FROM SPECTATOR TO SWIMMER: Where dolphins swim with everyone: Inside Gqeberha’s growing open-water community
Nomawethu Nogaga used to stand on Shark Rock Pier watching other people swim, never imagining she could be one of them. Then Ra’ees Khan waded into the water beside her. Today, she is part of a growing movement helping more people discover that the ocean belongs to everyone.
Nomawethu Nogaga used to stand on Shark Rock Pier watching other people swim, never imagining she could be one of them. Then Ra’ees Khan waded into the water beside her. Today, she is part of a growing movement helping more people discover that the ocean belongs to everyone.
Not long ago, Nomawethu Nogaga stood on Shark Rock Pier at Hobie Beach in Gqeberha watching other people swim into the waters of Algoa Bay.
She admired them from a distance, never imagining she could be one of them.
Today, the 48-year-old South African Revenue Service legal department employee regularly swims beyond the pier to about as far as local pub Barney’s. Her next goal is to reach the Six Pillars slipway off Humewood Beach, close to a kilometre there and back.
“I used to be on the pier watching those people, and I never even thought in my wildest dreams that I could one day be one of them,” she said.
After completing her first proper ocean swim in Gqeberha earlier this year, Nogaga cried.

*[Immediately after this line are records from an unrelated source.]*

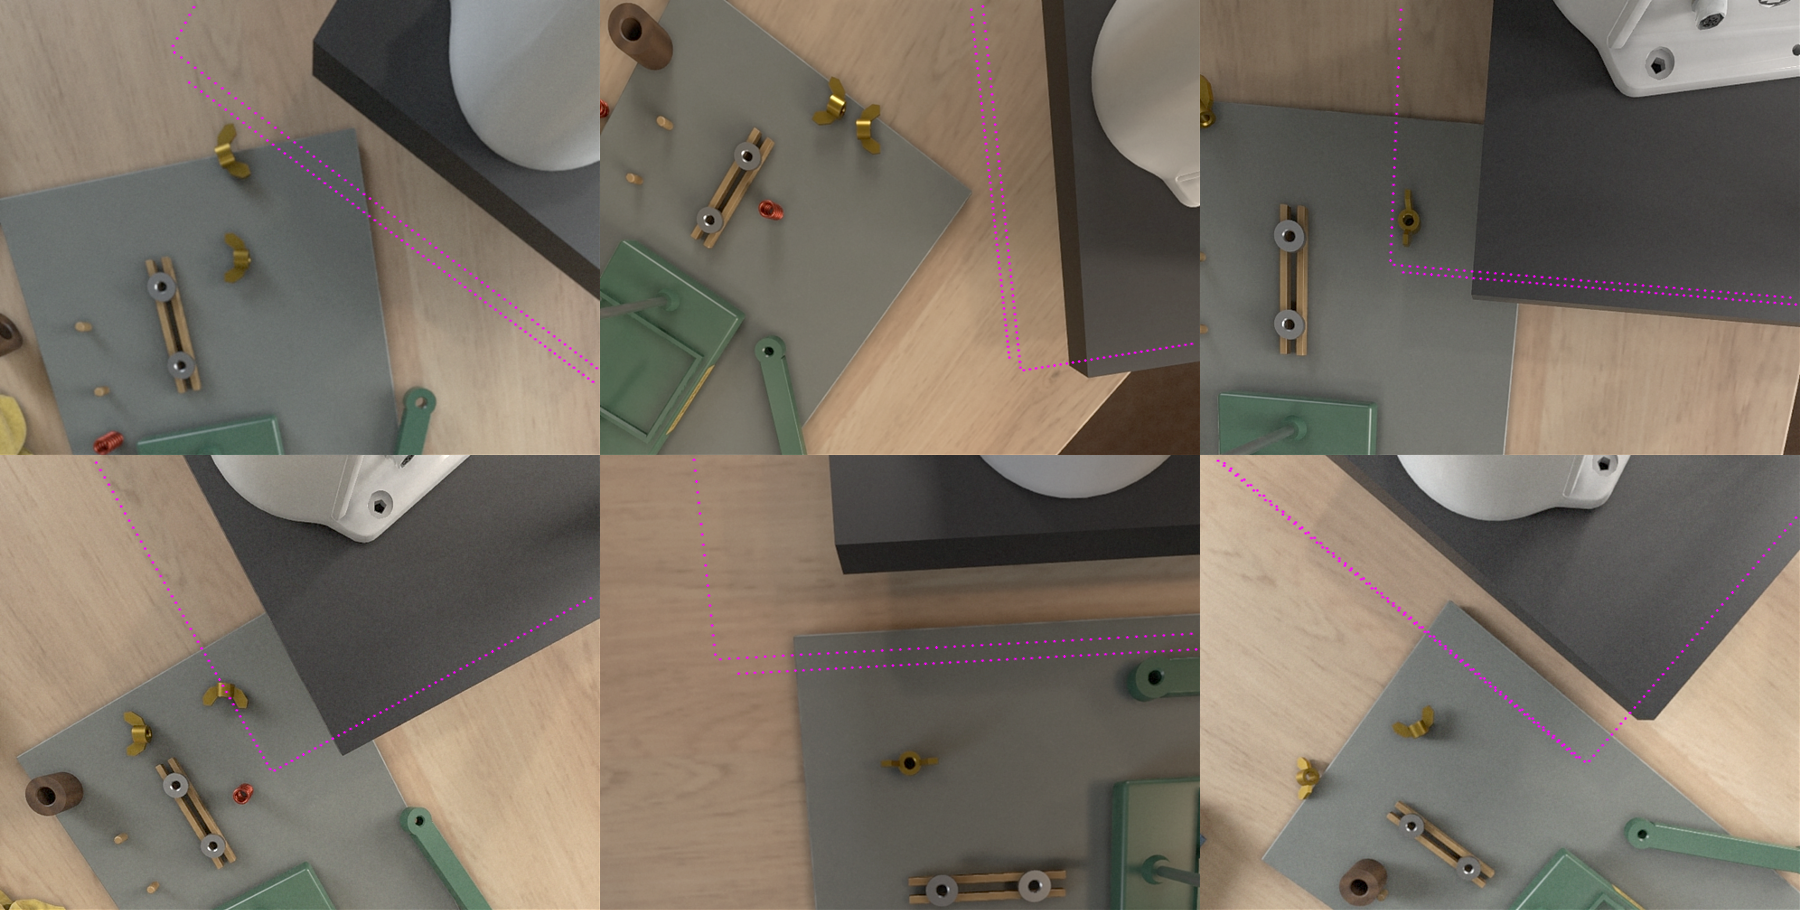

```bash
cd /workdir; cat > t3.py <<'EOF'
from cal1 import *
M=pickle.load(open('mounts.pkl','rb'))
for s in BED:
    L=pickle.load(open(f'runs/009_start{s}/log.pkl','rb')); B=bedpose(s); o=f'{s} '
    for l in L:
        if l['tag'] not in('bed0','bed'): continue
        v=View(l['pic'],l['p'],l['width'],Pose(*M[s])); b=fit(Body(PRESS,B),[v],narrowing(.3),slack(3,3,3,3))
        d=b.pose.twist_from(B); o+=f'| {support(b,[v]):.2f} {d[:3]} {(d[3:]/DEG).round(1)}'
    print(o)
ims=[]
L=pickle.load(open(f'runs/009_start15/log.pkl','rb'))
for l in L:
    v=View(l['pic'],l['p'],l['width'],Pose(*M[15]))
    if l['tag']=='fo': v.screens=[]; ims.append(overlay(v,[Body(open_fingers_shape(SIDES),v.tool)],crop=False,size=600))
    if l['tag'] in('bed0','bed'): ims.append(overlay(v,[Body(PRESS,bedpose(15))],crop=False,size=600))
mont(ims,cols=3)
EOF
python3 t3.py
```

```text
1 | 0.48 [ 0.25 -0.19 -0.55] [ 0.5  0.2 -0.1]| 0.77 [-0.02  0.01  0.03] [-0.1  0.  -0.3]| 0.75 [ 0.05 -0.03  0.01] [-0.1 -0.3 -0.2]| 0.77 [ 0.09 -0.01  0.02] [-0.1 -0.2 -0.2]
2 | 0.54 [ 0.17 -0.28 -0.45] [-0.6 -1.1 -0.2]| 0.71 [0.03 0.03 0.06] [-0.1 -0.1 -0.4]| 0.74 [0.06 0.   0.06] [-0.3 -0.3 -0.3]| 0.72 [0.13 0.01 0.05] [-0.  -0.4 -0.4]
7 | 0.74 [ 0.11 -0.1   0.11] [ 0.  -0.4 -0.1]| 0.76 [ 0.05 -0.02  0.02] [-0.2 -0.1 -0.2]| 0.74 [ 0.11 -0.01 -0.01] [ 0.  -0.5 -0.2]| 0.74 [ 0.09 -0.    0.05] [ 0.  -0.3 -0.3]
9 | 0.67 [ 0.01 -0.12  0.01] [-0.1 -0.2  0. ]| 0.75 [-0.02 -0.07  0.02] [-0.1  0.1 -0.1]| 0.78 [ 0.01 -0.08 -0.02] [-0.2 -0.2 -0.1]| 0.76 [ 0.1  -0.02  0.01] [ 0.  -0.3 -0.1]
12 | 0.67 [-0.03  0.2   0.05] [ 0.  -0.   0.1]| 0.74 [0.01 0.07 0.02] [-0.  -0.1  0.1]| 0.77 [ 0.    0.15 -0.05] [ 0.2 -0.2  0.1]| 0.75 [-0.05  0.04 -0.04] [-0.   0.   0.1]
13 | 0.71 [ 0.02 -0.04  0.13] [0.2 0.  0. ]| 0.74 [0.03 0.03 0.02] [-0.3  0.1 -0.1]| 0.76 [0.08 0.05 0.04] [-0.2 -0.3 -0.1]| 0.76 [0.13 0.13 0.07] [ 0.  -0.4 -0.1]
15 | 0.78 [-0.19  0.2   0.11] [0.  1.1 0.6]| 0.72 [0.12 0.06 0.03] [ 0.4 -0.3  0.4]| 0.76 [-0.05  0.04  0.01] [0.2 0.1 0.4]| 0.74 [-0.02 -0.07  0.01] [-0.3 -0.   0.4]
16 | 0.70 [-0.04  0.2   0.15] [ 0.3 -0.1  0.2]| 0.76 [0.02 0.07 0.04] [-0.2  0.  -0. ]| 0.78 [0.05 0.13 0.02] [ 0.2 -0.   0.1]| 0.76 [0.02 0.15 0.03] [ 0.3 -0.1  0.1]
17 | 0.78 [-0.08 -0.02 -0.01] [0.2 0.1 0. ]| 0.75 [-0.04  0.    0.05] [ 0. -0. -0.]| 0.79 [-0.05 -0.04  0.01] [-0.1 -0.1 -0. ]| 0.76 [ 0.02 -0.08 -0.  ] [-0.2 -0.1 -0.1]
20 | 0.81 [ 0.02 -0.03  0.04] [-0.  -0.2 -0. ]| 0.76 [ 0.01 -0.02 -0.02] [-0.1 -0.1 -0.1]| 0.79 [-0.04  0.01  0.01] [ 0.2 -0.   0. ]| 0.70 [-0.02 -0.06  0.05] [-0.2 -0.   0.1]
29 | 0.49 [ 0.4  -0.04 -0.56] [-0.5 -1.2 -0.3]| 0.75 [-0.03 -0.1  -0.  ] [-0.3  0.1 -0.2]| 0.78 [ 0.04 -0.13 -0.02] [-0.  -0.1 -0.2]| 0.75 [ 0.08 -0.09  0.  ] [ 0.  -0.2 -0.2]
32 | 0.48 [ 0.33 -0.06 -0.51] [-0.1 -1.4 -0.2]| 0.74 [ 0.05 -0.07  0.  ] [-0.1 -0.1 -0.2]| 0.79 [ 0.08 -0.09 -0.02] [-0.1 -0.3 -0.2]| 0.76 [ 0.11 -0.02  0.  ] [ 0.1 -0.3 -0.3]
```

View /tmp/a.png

“I said to him, after we came out, can I just have a moment to take this all in, because I was in so much awe and in disbelief at the same time that I was actually there.”
The “him” was Ra’ees Khan, an educationist at Nelson Mandela University and the driving force behind SwimGQ, a community movement that is boldly changing who feels welcome in the ocean.
For Khan, helping people swim is only part of the mission. “We have a drowning crisis in South Africa, where probably less than 5% of the population can swim,” he said.
“And when I say swim, I mean tread water and save yourself if you’re ever in water. So part of our mandate is to solve the drowning crisis through education and access to water spaces.”
Ahead of World Ocean Day on 8 June, Khan said SwimGQ deliberately focused on people who would not ordinarily see themselves as open-water swimmers.
“If we want to solve the drowning crisis, we don’t want people that are on the beach already,” he said. “If we want to educate people, you need to do outreach.”
That outreach has helped SwimGQ grow into one of South Africa’s largest open-water swimming communities, with more than 1,500 members connected through its WhatsApp groups and regular sea swims.
The group grew out of Ocean Tribe, an informal swimming circle founded years earlier by longtime open-water swimmer Ralph West, who asked Khan to take over the running of it.
“He didn’t want to be admin at all,” said West, who pushed him to accept. “His passion for this thing was immense.
“He’s been such a blessing for this entire swim community,” West said.